Sozialreformerische Bewegung
für den Bau von Genossenschaftssiedlungen
Wien, Österreich
1919 – 1929/1933
7000 Siedler*innenhäuser bis 1933
Als Selbsthilfebewegung gegen die Wohnungsnot nach dem ersten Weltkrieg richtete sie sich vor allem an proletarische Familien in Wien. Ihr Ziel war der Aufbau von genossenschaftlich organisierten Siedlungen am Stadtrand, um dem Elend der Mietskasernen und Hinterhöfe zu entkommen. Auch für arme Arbeiter*innen bezahlbar wurden die “Siedlerhäuser” vor allem durch den hohen Anteil an Selbstbauleistung, sowie die solidarische Organisation von Baumaterialien und Fachkräften innerhalb eines Netzwerks sozialistischer Organisationen. Nach einer ersten Phase spontaner Besetzungen entstand in kurzer Zeit eine komplexe nichtstaatliche Organisation der Bautätigkeit, die sich als Teil der sozialistischen Arbeiter*innenbewegung verstand. Ihr Ziel war nichts weniger als der “Neuaufbau der Gesellschaft von unten”.
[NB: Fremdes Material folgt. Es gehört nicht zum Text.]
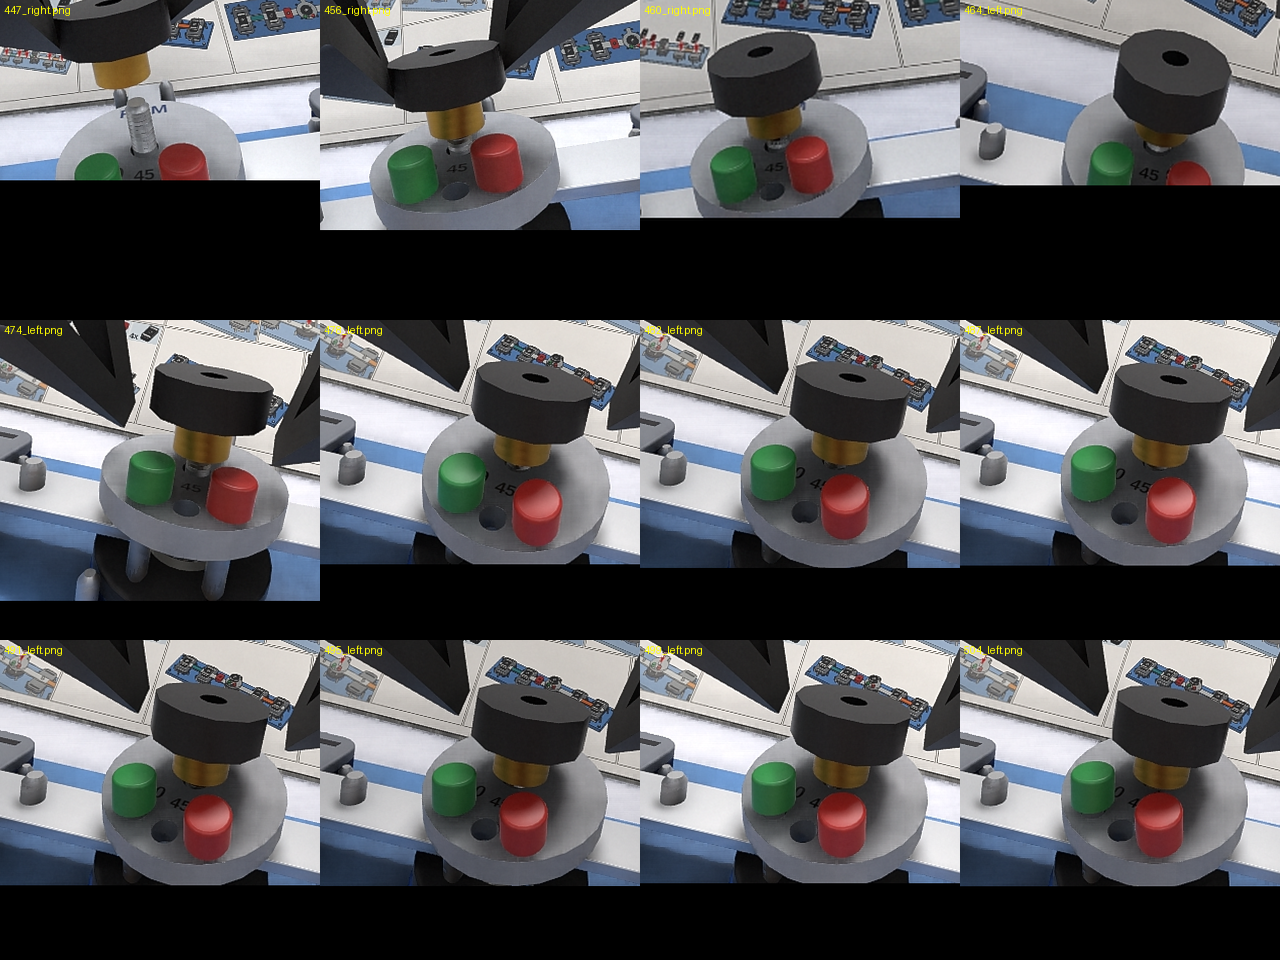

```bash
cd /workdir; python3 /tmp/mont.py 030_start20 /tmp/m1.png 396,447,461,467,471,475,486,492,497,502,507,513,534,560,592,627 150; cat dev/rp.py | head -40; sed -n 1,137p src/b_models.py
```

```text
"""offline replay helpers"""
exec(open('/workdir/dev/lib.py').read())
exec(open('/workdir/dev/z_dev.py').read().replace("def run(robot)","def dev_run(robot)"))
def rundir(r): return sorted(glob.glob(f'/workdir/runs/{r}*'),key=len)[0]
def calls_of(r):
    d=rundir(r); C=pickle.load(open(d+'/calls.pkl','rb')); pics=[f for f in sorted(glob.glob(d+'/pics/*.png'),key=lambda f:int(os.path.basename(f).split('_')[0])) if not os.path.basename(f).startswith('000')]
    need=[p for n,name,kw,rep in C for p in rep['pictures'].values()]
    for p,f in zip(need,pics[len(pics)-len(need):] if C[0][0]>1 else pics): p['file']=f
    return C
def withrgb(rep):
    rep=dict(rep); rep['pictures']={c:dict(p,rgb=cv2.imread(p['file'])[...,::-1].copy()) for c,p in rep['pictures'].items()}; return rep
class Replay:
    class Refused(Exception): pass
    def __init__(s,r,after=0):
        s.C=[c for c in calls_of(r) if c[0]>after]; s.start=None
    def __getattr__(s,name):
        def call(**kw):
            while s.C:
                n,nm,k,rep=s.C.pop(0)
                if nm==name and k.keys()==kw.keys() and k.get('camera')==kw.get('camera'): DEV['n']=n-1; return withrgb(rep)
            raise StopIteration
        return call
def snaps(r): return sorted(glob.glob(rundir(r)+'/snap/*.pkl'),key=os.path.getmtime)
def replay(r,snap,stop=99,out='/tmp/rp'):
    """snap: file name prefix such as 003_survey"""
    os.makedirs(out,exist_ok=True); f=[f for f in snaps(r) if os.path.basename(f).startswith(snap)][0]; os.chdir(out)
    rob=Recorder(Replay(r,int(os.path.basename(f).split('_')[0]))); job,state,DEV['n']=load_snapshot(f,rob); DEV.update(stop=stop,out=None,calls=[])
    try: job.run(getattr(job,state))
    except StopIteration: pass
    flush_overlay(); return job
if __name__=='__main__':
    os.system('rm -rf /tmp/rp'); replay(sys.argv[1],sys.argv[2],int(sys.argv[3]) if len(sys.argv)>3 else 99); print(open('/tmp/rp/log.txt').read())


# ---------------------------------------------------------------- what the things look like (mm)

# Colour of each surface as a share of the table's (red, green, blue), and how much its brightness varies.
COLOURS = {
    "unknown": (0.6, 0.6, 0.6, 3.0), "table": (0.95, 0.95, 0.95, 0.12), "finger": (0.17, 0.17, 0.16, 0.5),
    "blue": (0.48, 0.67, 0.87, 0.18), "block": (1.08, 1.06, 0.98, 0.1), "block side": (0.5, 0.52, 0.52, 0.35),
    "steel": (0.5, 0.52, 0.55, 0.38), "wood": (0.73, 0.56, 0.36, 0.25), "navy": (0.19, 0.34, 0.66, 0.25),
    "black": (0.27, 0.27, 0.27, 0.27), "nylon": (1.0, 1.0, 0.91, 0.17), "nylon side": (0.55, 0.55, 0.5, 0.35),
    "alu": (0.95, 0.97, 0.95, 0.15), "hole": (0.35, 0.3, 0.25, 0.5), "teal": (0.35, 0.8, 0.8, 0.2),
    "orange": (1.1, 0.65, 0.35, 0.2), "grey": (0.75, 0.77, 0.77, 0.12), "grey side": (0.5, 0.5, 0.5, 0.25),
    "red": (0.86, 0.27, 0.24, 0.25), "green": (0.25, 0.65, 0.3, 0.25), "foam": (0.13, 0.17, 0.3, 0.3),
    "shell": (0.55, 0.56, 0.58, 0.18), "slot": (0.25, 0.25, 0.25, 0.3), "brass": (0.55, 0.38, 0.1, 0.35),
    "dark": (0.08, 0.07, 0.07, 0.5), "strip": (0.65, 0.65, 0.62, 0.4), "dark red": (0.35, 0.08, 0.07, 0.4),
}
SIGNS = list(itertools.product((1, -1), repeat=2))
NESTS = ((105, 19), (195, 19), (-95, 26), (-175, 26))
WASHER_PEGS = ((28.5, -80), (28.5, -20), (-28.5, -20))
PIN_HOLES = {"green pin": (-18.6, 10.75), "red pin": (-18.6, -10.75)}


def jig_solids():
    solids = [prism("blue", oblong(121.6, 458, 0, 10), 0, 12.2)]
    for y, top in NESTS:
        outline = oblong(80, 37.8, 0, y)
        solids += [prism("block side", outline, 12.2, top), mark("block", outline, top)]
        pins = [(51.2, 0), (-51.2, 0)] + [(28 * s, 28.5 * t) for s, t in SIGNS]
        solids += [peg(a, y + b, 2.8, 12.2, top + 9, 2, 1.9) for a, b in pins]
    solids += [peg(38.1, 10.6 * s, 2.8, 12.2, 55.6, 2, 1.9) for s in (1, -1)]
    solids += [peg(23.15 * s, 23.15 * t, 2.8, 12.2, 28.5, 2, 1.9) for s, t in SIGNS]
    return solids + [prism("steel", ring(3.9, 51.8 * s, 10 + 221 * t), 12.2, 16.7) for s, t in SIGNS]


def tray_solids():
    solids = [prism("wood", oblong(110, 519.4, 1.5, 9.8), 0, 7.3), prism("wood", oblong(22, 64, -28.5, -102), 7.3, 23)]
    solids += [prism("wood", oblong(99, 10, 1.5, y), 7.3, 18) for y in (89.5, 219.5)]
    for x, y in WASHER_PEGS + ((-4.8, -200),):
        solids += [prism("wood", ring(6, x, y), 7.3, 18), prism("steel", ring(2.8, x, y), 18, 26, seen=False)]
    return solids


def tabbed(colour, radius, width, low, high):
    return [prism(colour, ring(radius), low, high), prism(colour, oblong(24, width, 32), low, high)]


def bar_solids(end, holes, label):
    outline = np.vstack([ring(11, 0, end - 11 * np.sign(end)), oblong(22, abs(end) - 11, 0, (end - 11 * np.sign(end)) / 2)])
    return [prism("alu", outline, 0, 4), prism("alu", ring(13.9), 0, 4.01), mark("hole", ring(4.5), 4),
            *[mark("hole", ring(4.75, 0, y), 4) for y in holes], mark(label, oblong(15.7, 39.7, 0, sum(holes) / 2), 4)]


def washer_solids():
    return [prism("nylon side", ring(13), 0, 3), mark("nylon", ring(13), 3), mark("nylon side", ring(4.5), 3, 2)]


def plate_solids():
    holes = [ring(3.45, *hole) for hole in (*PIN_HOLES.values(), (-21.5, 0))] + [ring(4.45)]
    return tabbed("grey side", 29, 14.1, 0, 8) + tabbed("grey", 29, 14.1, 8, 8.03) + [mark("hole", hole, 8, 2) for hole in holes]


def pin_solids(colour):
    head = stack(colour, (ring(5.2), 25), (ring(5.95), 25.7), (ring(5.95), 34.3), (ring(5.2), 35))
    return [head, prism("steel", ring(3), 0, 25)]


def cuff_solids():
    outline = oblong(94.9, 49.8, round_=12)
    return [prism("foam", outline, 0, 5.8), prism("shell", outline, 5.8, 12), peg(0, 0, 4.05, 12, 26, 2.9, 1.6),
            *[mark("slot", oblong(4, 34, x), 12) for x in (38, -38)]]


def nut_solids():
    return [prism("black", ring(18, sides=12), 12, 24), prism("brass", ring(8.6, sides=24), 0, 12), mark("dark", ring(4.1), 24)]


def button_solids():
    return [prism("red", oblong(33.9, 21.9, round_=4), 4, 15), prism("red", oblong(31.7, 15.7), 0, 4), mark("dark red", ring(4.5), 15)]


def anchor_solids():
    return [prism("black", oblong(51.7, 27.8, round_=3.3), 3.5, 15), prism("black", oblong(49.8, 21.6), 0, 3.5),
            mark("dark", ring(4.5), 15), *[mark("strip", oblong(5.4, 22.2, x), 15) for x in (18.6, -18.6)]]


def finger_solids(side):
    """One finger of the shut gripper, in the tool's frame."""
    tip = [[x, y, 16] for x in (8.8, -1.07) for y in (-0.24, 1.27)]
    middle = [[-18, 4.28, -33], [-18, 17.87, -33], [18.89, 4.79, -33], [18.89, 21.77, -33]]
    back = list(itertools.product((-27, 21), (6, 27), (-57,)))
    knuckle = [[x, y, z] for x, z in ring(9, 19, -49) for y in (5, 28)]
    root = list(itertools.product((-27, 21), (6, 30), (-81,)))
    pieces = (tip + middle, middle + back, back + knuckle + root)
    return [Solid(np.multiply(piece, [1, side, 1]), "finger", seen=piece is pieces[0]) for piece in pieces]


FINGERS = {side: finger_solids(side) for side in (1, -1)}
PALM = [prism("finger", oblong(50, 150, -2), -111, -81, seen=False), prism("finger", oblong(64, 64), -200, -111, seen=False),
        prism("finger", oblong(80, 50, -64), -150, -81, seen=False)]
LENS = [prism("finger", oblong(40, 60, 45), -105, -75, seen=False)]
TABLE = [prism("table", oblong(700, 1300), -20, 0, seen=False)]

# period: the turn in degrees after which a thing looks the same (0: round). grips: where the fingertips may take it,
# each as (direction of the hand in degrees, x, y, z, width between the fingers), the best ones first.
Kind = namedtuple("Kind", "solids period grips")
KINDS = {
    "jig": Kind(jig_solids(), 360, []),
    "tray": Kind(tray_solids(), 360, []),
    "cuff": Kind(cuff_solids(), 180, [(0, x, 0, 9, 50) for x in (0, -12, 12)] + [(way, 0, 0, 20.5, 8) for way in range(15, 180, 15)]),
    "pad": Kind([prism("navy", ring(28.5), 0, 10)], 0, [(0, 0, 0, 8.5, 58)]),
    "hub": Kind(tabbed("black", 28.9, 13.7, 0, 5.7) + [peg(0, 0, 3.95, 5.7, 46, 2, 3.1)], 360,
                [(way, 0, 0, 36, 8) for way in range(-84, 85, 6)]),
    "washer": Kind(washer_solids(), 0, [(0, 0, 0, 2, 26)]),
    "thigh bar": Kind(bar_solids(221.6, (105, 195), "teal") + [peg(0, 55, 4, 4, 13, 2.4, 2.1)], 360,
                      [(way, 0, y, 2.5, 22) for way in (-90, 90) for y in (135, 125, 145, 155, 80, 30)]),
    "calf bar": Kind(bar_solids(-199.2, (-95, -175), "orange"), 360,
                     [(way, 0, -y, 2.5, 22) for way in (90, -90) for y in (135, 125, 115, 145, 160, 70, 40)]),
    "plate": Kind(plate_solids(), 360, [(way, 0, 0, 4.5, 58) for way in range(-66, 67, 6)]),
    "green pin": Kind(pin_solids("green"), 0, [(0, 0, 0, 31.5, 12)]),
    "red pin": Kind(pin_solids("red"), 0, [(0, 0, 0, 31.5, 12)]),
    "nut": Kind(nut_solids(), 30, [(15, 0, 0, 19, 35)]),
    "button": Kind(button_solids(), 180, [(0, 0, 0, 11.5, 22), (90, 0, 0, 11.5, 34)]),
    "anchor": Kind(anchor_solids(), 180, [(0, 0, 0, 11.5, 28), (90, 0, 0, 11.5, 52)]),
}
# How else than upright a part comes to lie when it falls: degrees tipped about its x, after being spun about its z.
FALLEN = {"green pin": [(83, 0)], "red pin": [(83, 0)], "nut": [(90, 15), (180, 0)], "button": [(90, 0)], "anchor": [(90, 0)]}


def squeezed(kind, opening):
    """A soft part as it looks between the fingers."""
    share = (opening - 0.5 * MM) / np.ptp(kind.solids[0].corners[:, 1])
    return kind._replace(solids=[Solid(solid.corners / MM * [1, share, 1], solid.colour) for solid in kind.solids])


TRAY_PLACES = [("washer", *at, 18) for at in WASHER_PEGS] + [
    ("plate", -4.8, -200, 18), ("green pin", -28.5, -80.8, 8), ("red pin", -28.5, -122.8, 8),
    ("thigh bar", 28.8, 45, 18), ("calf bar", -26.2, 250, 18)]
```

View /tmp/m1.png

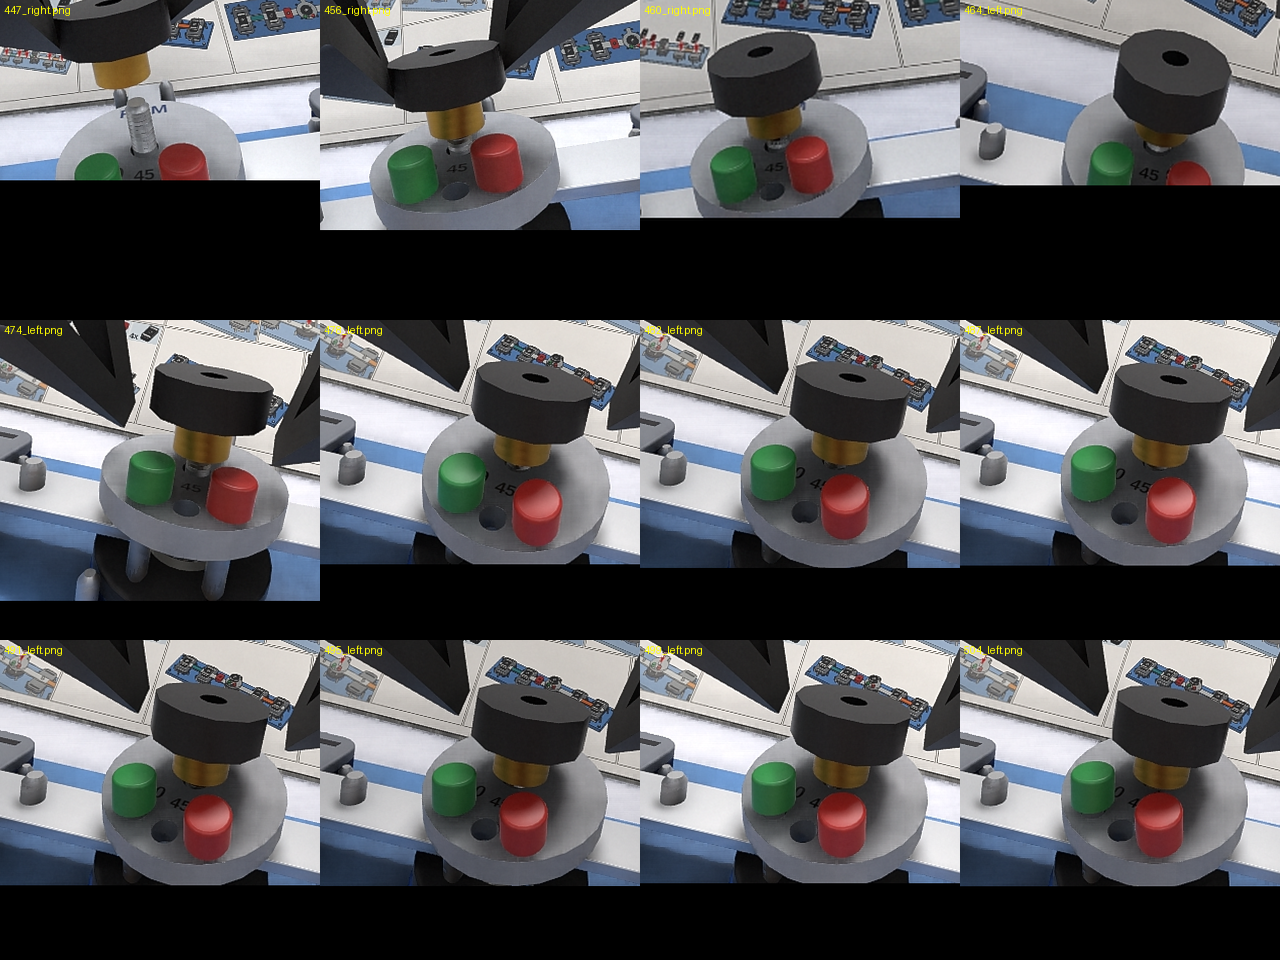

Die Organisationsstruktur und die weitgesteckten Ziele der Bewegung zeigen deutlich, dass gerade eine erfolgreiche Bewegung ‘von unten’ auf drei wesentliche Dinge angewiesen ist:
Die Organisierung tatkräftiger und solidarischer Netwerke.
Über das Interesse der Einzelnen an günstigem Wohnraum hinausgehende politische und Ansprüche, welche ihre Forderungen verallgemeinerbar machen.
Einfluss/ Zugriff auf staatliche Institutionen und Mittel wie etwa ein über direkte Steuern finanziertes Sondervermögen.